Je crois que ce qui compte avant tout, c’est son implication dans la rencontre. En tant qu’auteur, on sent tout de suite si le libraire est investi ou s’il fait juste son job, sans plus. Après, il y a différents types de rencontres possibles. Personnellement, je n’aime pas me déplacer pour une simple signature. Je demande à ce qu’il y ait un moment d’échange. J’aime bien aussi lire mes textes à voix haute.
Oui : les rencontres filmées ! Cela se fait de plus en plus et je me bats contre. En tout cas, moi, je refuse d’être filmée. L’intérêt d’une rencontre en librairie, c’est d’avoir des échanges qui ne sont pas médiatisés et qui ne laisseront pas de trace. Du coup, la parole est plus libre. Il devient possible de dire des choses impliquantes qui ne pourraient pas être dites ailleurs. En filmant, on casse cela.

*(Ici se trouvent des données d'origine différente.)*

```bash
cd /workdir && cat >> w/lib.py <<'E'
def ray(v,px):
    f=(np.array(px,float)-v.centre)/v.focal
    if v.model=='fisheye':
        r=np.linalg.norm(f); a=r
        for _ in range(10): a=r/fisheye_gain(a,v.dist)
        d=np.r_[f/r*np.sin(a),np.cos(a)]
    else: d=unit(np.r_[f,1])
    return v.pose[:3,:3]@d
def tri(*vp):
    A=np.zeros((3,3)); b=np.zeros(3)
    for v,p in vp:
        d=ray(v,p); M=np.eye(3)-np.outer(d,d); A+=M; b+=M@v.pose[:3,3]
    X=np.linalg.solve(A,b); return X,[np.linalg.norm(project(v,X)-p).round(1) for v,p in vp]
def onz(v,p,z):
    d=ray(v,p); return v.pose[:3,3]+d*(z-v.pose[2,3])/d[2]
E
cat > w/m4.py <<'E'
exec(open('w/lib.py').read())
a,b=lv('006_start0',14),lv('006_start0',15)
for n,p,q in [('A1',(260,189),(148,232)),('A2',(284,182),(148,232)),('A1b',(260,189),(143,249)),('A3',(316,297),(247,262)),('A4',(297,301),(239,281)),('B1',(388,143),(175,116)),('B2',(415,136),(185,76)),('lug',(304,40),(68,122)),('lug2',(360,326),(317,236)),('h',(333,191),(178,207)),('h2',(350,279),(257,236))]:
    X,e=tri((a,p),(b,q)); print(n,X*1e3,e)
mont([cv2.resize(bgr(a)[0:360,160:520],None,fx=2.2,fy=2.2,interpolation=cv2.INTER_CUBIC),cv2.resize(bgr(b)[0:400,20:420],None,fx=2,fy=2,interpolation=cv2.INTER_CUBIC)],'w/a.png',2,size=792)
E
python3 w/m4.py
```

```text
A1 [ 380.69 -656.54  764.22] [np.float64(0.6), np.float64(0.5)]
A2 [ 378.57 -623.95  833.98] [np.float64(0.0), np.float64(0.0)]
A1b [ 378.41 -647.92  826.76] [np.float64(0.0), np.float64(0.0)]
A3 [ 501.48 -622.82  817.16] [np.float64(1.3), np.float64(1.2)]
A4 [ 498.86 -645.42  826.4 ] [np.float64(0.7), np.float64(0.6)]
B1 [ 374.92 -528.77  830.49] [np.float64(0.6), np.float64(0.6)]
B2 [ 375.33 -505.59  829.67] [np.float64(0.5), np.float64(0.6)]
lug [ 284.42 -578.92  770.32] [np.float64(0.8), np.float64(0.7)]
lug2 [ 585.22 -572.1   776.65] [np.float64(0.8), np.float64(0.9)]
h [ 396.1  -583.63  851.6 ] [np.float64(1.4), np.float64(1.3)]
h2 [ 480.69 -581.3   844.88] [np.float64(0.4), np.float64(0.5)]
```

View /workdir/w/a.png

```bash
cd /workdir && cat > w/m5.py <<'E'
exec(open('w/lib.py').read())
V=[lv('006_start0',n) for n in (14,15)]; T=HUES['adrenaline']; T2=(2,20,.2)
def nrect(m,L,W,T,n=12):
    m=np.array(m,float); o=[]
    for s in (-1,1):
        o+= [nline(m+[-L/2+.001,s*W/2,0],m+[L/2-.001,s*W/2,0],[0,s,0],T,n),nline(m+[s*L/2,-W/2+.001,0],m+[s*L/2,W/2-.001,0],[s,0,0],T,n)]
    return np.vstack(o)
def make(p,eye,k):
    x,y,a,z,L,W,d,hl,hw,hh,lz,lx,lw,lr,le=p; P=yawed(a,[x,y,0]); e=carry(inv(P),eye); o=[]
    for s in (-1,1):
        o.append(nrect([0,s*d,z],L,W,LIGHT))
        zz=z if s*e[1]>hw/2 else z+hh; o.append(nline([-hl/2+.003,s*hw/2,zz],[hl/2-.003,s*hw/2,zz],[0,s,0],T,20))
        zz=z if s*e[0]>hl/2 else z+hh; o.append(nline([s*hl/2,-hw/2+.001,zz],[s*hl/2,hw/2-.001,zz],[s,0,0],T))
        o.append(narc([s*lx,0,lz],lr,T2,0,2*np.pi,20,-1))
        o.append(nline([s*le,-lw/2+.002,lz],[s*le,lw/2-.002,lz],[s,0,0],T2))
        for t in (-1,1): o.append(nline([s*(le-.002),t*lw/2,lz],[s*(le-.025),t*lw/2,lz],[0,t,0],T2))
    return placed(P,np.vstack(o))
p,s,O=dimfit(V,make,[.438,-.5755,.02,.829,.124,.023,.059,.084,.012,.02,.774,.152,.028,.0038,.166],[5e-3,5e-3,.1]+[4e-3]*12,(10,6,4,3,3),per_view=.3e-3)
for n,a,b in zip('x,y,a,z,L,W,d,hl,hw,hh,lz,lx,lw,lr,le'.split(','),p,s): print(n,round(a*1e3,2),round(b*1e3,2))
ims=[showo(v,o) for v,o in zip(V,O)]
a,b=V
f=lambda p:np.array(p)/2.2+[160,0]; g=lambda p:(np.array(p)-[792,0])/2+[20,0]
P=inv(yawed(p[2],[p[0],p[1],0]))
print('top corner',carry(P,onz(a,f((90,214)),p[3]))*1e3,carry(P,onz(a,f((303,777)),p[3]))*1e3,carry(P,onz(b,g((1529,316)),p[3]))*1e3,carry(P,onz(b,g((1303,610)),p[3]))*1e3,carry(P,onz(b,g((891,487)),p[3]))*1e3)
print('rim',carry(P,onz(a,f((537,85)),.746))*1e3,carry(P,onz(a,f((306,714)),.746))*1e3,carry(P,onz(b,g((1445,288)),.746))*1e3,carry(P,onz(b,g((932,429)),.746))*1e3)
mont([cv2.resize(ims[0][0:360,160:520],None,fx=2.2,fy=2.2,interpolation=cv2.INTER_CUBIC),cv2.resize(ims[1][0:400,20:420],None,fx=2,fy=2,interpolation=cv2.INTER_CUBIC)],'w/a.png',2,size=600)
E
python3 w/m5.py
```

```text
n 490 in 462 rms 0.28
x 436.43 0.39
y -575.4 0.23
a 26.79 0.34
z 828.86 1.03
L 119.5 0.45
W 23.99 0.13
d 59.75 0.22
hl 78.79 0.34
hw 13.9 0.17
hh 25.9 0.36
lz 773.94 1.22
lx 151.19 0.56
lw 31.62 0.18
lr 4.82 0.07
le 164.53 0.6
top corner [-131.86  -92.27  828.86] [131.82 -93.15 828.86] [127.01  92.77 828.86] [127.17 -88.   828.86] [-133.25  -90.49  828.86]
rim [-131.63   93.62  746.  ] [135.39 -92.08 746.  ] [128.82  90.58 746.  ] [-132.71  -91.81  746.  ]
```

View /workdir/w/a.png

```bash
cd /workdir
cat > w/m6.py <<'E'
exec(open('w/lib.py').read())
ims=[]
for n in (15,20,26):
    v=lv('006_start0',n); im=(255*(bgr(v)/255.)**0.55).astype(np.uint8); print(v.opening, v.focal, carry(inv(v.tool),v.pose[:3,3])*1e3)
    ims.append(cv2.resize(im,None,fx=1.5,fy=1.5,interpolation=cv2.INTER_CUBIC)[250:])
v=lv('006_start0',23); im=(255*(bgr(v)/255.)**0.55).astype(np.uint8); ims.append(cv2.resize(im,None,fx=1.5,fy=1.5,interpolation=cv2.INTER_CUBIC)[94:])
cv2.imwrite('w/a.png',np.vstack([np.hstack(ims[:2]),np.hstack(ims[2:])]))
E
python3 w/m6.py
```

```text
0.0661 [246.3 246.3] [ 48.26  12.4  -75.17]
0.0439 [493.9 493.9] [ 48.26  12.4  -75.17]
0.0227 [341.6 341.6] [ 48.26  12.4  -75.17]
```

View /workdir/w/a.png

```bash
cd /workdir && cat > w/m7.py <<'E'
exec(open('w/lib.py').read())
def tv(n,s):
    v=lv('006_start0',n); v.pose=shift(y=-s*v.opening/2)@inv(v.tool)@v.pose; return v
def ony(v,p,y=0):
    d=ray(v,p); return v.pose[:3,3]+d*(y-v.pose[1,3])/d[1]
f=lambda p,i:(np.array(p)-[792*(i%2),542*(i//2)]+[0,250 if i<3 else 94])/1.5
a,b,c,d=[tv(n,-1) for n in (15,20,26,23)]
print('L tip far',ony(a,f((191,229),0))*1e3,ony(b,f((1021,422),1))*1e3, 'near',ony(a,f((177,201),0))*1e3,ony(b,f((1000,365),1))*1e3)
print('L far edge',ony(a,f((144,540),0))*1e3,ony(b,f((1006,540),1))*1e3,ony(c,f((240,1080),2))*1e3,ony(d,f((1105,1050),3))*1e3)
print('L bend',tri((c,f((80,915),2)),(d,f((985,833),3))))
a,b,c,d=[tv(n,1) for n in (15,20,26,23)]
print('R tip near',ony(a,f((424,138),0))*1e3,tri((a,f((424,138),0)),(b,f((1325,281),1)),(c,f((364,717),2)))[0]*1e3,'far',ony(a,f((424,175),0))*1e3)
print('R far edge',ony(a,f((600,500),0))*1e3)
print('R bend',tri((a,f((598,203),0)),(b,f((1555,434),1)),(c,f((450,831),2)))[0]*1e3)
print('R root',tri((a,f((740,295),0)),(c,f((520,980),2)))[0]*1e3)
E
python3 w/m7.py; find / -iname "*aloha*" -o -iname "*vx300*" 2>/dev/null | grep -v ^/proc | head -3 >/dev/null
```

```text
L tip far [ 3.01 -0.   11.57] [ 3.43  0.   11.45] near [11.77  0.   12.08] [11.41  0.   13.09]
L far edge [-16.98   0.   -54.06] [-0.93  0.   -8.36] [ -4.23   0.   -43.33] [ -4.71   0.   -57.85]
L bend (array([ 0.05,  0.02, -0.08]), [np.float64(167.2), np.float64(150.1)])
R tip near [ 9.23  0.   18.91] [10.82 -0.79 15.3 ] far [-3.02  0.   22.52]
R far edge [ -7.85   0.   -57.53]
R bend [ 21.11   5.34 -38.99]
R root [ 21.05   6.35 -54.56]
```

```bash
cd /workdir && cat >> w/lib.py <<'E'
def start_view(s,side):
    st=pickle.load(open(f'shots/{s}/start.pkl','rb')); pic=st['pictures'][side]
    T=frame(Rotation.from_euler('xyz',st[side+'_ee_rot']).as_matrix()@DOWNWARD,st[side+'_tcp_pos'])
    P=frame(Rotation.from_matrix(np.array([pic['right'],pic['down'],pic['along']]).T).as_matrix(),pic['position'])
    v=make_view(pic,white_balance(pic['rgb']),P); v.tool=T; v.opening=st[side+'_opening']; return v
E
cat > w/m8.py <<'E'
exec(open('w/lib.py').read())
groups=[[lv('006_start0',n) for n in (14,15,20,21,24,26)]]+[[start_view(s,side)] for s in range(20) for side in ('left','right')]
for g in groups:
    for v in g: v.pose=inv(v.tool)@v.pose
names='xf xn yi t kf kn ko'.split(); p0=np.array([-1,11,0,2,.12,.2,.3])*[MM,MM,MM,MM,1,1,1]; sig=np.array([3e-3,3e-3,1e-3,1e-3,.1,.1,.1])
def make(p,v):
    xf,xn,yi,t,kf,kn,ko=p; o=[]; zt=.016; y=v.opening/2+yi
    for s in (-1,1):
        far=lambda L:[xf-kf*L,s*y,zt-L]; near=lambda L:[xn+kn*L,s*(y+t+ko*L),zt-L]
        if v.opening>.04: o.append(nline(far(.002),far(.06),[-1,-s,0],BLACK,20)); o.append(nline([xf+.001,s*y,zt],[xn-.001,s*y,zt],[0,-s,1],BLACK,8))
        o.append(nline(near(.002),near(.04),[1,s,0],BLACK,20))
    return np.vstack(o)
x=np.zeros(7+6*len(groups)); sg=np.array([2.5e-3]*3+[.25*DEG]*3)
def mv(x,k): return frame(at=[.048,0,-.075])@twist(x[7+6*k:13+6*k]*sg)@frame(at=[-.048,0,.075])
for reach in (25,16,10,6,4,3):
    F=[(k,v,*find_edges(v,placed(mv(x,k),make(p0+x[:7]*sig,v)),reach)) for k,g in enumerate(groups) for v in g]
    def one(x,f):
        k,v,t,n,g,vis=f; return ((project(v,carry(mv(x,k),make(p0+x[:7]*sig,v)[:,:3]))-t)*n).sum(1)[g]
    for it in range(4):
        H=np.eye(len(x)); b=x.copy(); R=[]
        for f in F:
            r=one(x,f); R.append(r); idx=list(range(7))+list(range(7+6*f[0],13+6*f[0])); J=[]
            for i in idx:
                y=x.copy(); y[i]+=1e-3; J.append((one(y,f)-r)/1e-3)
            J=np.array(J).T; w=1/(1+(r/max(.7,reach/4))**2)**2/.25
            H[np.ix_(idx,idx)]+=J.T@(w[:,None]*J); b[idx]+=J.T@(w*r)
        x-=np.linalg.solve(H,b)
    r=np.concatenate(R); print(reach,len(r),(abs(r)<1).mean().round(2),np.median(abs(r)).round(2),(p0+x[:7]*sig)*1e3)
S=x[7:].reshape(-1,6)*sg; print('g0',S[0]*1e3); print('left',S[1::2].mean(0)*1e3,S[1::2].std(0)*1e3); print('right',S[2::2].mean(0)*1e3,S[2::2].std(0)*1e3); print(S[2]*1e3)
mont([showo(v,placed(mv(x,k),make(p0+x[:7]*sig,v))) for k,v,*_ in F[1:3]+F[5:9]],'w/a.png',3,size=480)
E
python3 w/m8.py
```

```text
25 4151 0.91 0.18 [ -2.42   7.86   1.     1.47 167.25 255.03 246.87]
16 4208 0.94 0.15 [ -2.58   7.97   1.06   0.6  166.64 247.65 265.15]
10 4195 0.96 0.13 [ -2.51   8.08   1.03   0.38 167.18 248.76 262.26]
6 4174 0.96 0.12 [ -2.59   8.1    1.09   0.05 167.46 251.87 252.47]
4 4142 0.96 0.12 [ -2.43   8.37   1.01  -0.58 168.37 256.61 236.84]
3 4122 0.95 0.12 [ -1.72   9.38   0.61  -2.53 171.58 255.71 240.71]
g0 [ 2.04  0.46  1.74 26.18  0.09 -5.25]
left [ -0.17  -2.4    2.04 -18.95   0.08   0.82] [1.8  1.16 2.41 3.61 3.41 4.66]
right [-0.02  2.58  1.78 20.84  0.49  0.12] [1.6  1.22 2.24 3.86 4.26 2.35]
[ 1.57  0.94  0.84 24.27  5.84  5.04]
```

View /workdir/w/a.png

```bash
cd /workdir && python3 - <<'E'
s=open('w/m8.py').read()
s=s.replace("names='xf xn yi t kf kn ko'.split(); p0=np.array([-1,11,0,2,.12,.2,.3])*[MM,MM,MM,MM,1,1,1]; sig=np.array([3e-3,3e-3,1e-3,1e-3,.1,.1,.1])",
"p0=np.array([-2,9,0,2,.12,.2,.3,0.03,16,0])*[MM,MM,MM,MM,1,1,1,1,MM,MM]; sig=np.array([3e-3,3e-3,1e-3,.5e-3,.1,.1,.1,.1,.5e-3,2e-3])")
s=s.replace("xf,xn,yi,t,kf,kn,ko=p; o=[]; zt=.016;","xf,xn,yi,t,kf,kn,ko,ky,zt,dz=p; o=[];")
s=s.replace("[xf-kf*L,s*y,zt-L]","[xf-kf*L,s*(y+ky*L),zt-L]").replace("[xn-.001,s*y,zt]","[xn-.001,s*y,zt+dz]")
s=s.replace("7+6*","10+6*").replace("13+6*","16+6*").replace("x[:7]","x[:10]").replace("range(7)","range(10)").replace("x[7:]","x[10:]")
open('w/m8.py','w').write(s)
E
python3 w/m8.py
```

J’ai dû me rendre dans une quarantaine d’enseignes. Mais lorsque je me déplace pour des raisons professionnelles, je n’ai guère le temps de flâner dans les rayons. J’ai un très bon souvenir de La Procure à Paris, du Furet du nord à Lille ou encore de Coiffard à Nantes. Mais j’en ai un tout aussi excellent d’une minuscule librairie à Bruz, en Bretagne.
J’essaie à la fois d’être fidèle à celles qui me soutiennent depuis le début, et d’en découvrir de nouvelles. J’aimerais d’ailleurs davantage me rendre dans des petites librairies, situées notamment à la campagne. Au fil de mes déplacements, je me suis rendu compte qu’en fonction des villes les publics n’étaient pas les mêmes et, du coup, les échanges étaient aussi assez différents. Cette diversité est enrichissante. Cela étant, mon éditeur me conseille. Et puis, il y a des contraintes géographiques car les déplacements sont très fatigants. Il faut donc les rationaliser.
J’achète essentiellement en librairie. Dans le quartier où j’habite, dans le 11e arrondissement parisien, il y a trois librairies que je fréquente : L’Imagigraphe, Les Guetteurs de vent et Libralire. Elles sont très différentes, du coup, selon mon humeur ou selon ce que je cherche, je choisis l’une ou l’autre. Mais je vais aussi parfois à la Fnac, notamment quand j’ai besoin d’avoir plus de choix, que je n’ai pas d’idée précise. J’aime bien pouvoir voir et toucher. En revanche, j’achète très peu sur Internet. Les rares fois où j’ai commandé sur Amazon, c’était parce que le livre que je cherchais était épuisé et donc difficile à trouver.
Oui. Blandine Vecten, qui a fondé Libralire au début des années 1990, et qui est malheureusement décédée en 2008. C’est une femme qui a fait beaucoup pour amener les jeunes à la lecture. Elle travaillait avec les écoles, proposait aux élèves des ateliers de lecture, des rencontres avec des conteurs. A l’époque, déjà, j’habitais le quartier et mes enfants étaient jeunes. Je me suis très vite sentie en affinité avec elle. Du coup, quand j’ai écrit Jours sans faim, je lui ai fait lire le texte avant de l’envoyer à quiconque. A l’époque, je ne connaissais personne dans le milieu éditorial et son regard de libraire m’est naturellement apparu comme important.
Pour l’instant je ne suis allée que chez Compagnie, à Paris (5e). Mais déjà je me rends compte que ma prochaine tournée sera plus facile que la précédente car il y a moins d’enjeux affectifs dans ce nouveau livre.